Of these, however, Ishmael and the sons of Keturah moved southward into the desert, out of the reach of the cultured Canaanites and the domination of Babylonia. Isaac, too, the son of his Babylonian wife, seemed bent upon following their example. He established himself on the skirts of the southern wilderness, not far on the one hand from the borders of Palestine, nor on the other from the block of mountains within which was the desert sanctuary of Kadesh-barnea. His sons Esau and Jacob shared the desert and the cultivated land between them. Esau planted himself among the barren heights of Mount Seir, subjugating or assimilating its Horite and Amalekite inhabitants, and securing the road which carried the trade of Syria to the Red Sea; while Jacob sought his wives among the settled Aramæans of Harran, and, like Abraham, pitched his tent in Canaan. At Shechem, in the heart of Canaan, he purchased a field, not, as in the case of Abraham, for the sake of burial, but in order that he might live upon it in tent or house, and secure a spring of water for his own possession.

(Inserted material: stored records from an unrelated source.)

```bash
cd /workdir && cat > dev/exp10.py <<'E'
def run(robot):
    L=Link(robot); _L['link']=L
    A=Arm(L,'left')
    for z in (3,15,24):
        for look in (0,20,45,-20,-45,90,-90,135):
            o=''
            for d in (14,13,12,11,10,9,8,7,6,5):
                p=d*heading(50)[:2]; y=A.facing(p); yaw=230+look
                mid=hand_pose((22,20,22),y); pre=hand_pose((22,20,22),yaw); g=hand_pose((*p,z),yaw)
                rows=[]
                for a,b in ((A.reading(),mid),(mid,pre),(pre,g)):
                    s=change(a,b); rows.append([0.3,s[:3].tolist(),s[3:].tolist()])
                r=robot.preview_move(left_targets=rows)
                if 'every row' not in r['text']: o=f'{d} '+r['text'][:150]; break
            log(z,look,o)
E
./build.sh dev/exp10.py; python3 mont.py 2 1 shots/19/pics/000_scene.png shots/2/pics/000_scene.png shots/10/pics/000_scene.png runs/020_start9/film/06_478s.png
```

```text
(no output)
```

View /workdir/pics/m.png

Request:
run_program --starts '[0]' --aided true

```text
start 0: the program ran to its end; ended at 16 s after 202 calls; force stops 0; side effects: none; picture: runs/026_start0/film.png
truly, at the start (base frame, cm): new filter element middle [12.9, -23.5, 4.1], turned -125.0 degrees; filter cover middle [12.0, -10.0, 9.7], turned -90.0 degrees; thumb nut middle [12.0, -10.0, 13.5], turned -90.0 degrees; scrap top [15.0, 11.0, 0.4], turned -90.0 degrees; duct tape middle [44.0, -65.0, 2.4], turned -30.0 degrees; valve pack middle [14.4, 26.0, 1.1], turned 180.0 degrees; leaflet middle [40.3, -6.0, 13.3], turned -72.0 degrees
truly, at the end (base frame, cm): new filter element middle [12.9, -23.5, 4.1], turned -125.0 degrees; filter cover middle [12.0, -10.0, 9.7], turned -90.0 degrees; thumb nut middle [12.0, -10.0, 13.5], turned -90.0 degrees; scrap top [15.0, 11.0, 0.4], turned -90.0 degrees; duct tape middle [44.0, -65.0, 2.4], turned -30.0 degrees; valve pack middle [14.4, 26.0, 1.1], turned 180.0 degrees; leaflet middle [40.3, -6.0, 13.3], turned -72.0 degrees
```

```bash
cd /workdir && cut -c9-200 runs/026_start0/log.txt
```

In Jacob the Israelites saw their peculiar ancestor. His twelve sons became the fathers and representatives of the twelve tribes of Israel, and his own name was changed to that of Israel. The inscribed tablets of early Babylonia have taught us that both Israel and Ishmael were the names of individuals in the Patriarchal age, not the names of tribes or peoples, and consequently the Israelites, like the Ishmaelites, of a later day must have been the descendants of an individual Israel and Ishmael as the Old Testament records assert. Already in the reign of the Babylonian king Ammi-zadok, the fourth successor of Amraphel, the contemporary of Abraham, a high-priest in the district of northern Chaldasa assigned to "Amorite" settlers from Canaan, bore the name of Sar-ilu or Israel.[1]